Saturday, September 20, 2014

Anosognosia

Barb Polan
Barb’s Recovery
22nd June 2010

When my cognitive abilities were evaluated after the stroke, one of my identified problems was called Anosognosia, a condition my neurologist defined as "generally used to signify not understanding the extent or significance of one's deficits." In other words, I suffer from the inability to recognize my limitations caused by the stroke. In some brain-injured people, this phenomenon results in some significant risk-taking behaviors - like continuing to drive after having a stroke.

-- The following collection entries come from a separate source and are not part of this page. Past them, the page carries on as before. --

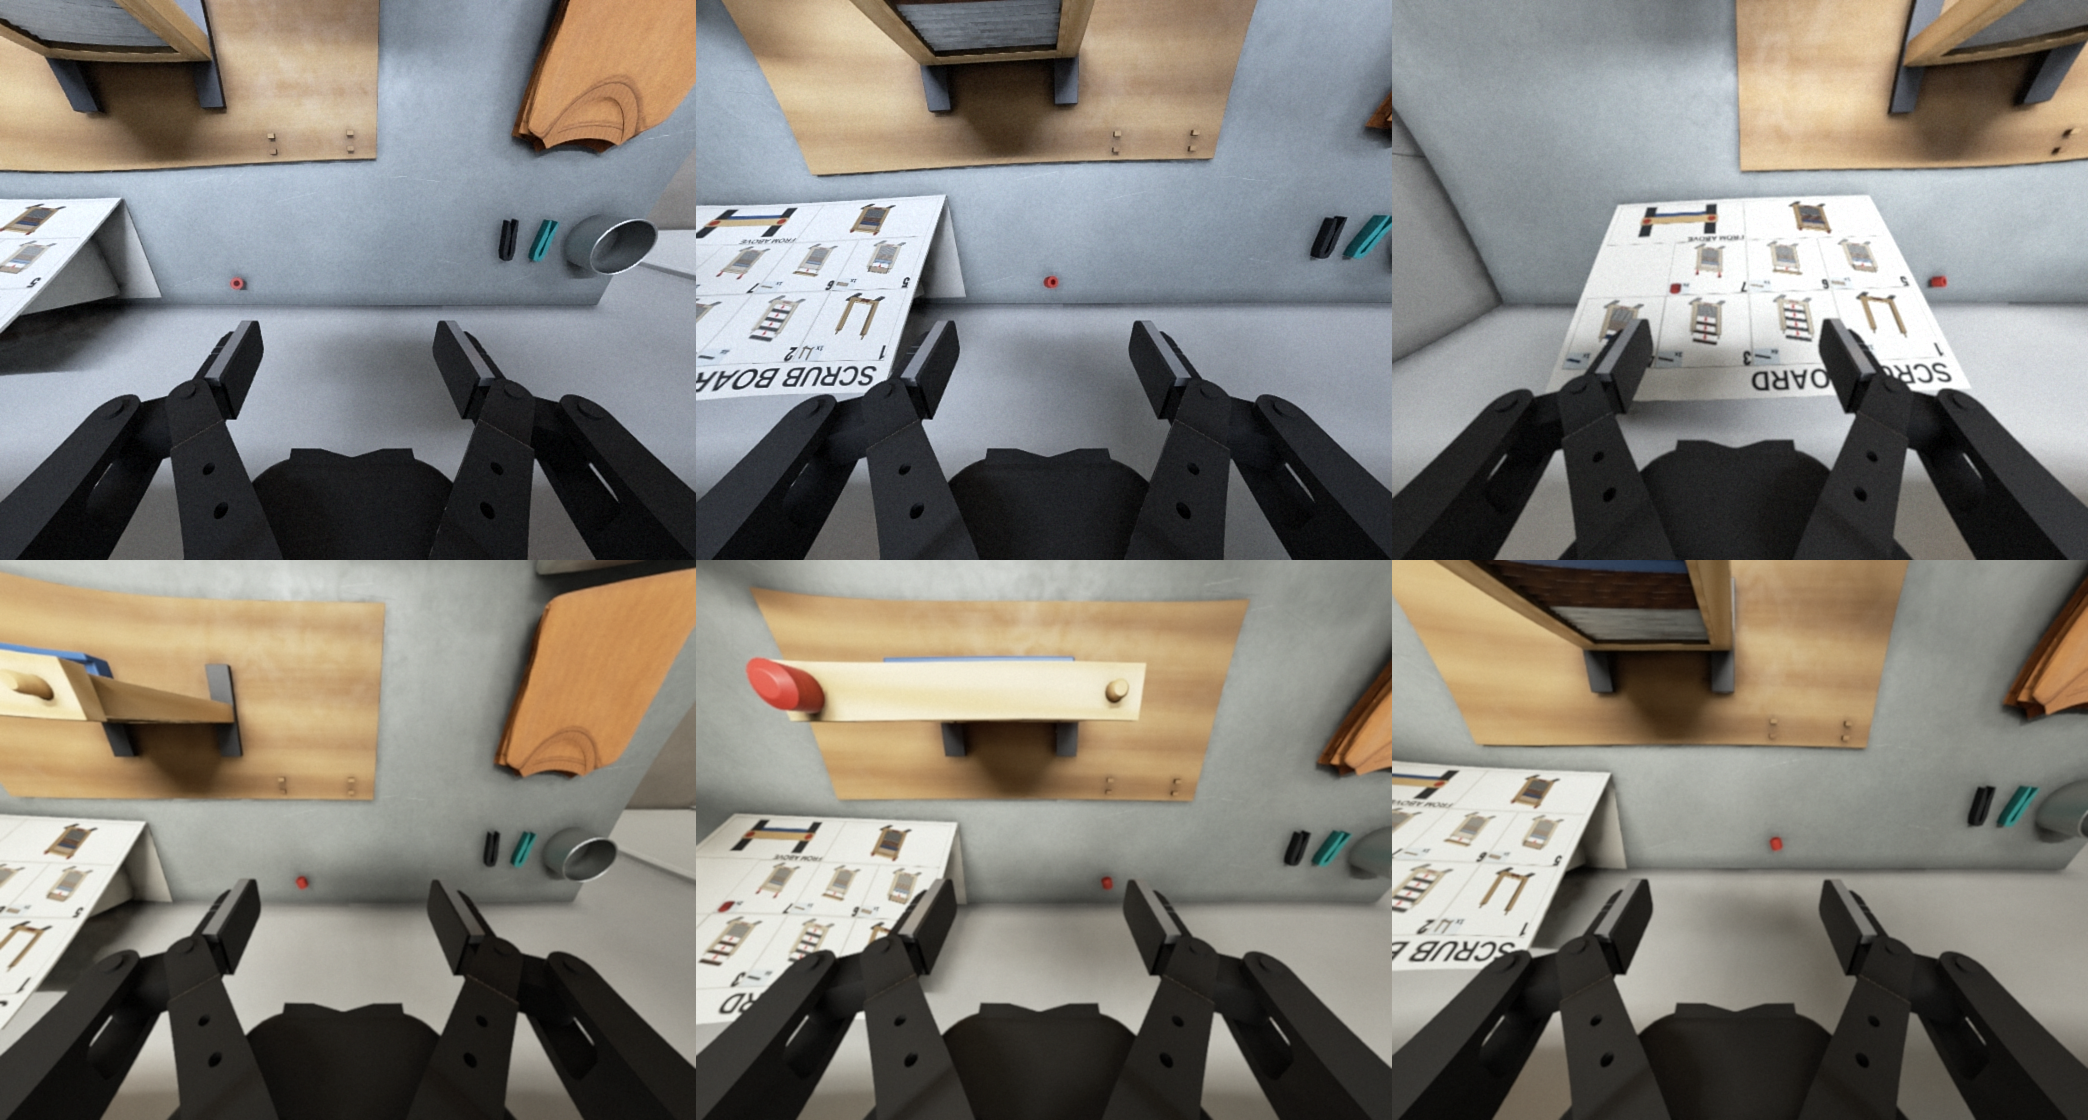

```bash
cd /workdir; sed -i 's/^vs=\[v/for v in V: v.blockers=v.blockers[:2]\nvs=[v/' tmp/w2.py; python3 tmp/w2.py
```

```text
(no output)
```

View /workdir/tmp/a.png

My reality was that even the morning I had the stroke, I didn't recognize any drastic change from what was normal inside my head. Sure, I had trouble putting weight on my left ankle so that I fell over whenever I stood on my own and my ability to squeeze with my left hand came and went, plus I had a headache right behind my right eye ( when I never had headaches before that). But those were all physical issues; everything inside my brain - thinking, feeling and logic - felt normal and has continued to do so. That's a symptom, I suspect, of the agosognosia condition - I don't feel incapable of thinking clearly and figuring out things as I used to - I have retained my ingrained "How hard can it be?" attitude. I observe that I make more mistakes now and for a while, calendars were far more baffling than they used to be. Maps and spatial relationships, as always, continue to confound me. Recovering cognitively is much harder for me to assess compared to recovering physically - if I can lift the yellow ball with both arms, I can see that today I am capable of more than I was in December, but, if all along I have been clueless about the whack my cognitive skills took, how do I assess progress? I am pleased that I can usually complete the daily crossword puzzle in the Gloucester Daily Times and I can often complete the Crytoquote, but the I was not able to come anywhere near completing the crossword puzzle in the Sunday Globe, something that I did regularly before the stroke - it might have taken me the whole week, but I generally completed it every week.